Although Turner may have had a successful transplant, she now has a life full of even more responsibility. There's a duty that goes along with the transplant, such as being able to pay for medication, dietary restrictions and limited sun exposure.

"If you can't pay [for the medication] then the kidney is going to fail," she explains. She also has to drink three liters of water each day, and can't go out in the sun because the immunosuppressant medication she is prescribed makes her very prone to developingskin cancer.

She also takes her blood pressure and temperature twice a day, and weighs herself each morning.

If her weight goes up by three pounds it can be a sign of rejection because then she's retaining water, if her temperature rises above 99 degrees she has to call the center immediately, and high blood pressure can cause kidney damage.

Following surgery she was taking 40 pills a day, but is now down to 26 pills daily.

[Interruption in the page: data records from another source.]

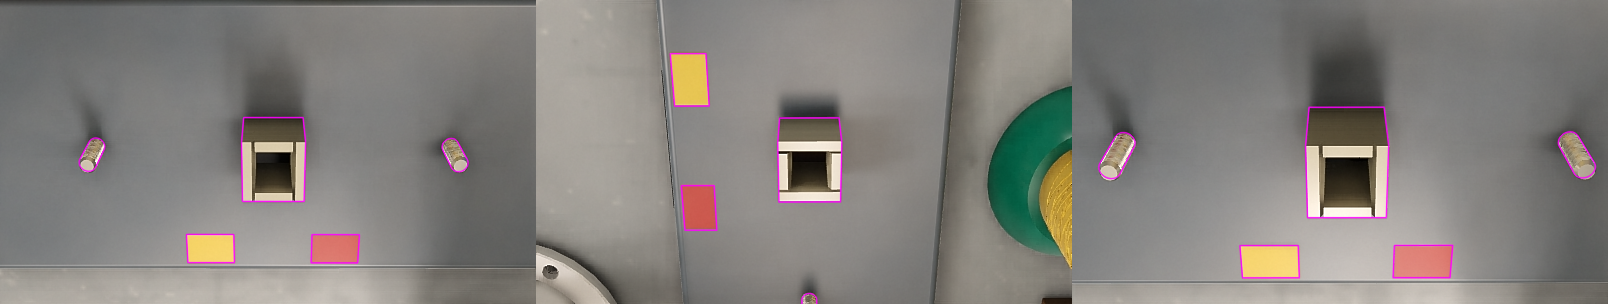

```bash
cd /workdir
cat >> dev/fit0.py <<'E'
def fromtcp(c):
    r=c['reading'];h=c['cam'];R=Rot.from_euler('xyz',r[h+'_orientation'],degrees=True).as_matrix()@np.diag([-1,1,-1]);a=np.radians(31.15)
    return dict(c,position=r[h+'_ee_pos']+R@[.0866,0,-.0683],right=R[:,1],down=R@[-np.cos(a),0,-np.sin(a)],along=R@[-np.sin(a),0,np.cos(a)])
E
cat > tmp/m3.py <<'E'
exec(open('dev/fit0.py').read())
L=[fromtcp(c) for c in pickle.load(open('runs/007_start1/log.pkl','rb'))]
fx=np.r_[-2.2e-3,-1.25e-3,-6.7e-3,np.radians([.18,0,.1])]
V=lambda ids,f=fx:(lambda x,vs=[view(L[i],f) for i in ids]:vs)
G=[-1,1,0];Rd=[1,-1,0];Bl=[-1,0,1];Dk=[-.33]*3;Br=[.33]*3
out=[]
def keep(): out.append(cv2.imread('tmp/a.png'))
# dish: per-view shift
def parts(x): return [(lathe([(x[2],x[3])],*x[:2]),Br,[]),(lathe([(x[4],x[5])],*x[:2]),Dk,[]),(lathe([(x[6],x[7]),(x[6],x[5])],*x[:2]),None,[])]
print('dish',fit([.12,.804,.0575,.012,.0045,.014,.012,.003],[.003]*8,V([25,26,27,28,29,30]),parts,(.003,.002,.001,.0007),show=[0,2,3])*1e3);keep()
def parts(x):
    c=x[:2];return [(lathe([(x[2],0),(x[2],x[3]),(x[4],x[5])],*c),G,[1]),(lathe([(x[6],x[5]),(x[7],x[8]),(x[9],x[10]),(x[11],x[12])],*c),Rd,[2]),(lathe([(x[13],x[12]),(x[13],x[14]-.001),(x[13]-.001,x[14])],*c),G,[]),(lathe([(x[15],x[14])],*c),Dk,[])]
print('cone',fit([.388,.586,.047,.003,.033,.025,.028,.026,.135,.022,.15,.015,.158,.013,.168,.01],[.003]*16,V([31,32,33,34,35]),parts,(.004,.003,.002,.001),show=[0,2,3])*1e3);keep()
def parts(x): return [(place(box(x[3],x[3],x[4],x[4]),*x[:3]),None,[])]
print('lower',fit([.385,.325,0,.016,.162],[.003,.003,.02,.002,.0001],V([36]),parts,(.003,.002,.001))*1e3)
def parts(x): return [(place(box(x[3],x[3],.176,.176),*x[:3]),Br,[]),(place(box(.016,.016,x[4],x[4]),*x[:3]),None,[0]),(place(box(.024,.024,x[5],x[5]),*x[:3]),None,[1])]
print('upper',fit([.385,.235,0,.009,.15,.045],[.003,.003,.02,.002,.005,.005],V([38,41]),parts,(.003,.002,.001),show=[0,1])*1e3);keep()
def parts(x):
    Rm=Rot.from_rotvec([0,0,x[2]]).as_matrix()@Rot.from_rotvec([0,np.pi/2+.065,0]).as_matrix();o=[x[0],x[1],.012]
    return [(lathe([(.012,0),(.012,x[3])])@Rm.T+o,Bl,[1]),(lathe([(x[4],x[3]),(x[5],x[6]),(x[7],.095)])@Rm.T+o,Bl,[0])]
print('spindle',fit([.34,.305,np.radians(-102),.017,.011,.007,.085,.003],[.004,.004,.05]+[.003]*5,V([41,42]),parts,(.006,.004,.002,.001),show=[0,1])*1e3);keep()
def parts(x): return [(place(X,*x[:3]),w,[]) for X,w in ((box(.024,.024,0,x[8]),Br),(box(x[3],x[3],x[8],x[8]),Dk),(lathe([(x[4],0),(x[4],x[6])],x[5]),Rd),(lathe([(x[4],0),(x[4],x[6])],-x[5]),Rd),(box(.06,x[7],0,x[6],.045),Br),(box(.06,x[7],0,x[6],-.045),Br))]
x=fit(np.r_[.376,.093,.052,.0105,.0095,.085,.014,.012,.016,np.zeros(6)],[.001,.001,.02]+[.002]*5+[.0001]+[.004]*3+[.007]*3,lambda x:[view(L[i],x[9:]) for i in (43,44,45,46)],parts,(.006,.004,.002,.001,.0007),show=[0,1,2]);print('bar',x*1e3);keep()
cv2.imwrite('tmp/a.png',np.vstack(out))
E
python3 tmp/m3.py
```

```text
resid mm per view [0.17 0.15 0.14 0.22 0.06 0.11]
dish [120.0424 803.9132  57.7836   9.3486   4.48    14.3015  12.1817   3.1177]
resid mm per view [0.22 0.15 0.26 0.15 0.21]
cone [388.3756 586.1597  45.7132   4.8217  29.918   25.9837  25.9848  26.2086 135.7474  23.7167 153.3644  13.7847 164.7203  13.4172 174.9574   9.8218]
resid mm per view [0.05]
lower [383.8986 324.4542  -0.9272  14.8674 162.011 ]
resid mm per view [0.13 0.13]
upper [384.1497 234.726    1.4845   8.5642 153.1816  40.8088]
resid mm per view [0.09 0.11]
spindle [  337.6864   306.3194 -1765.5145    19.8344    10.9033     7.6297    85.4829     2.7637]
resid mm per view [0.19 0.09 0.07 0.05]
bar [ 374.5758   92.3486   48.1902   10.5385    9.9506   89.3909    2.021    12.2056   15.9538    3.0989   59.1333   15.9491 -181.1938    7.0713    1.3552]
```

"If you don't take [the pills] you'll lose the kidney," she says, noting her immunosuppressant medications are over $3,000 per month, and she pays $600 for a shot she administers to herself twice a week, but TriCare has paid for the medications.

She says it's worth every effort though and with everything she does and the decisions she makes she asks herself, "is this honoring the person who gave me the kidney'".

Passing on more than genes

Currently there is no cure for polycystic kidney disease, and Turner says she is concerned for Morgan, but hopes her experience might give her daughter the upper-hand at dealing with the situation if it ever arises.

"I think she's seen it's hard and awful in the beginning but the longer I was on [dialysis], the better I got. You just have to be positive," she says, noting her biggest challenge was keeping a positive attitude.

"We had a moment while I was in dialysis. I was hysterically crying thinking, 'there's no way I can do this; I'm not going to make it,' and Morgan walked in the room and I [told her] 'I am so sorry. What did I do to you'' and she [said] but I'm alive and I wouldn't be here if you made that decision,'" Turner says, adding, "she was actually comforting me."

Donating life

"More people need to know they can be living donors," says Turner, who encourages everyone to become an organ donor. "I'm a donor, so I can still donate my heart, liver and lungs."

"Just the fact that they can take an organ out of somebody else and put it in you and it works, and it's like nothing ever happened to you is just a miracle in itself," she says.

To become a living donor, contact a transplant center, such as University Medical Center in Tucson.

"It's made such an impact, in not only mine, but my [children's] and husband's [lives]," she adds.

Turner also suggests everyone have a living will which states their intentions, and notes a person is never too young to have a living will.

"Now I don't take anything for granted," Turner says. "It's not about what you have; it's about the people you're with. It's just enjoying them and knowing I'm going to be there for graduations and weddings and grandchildren."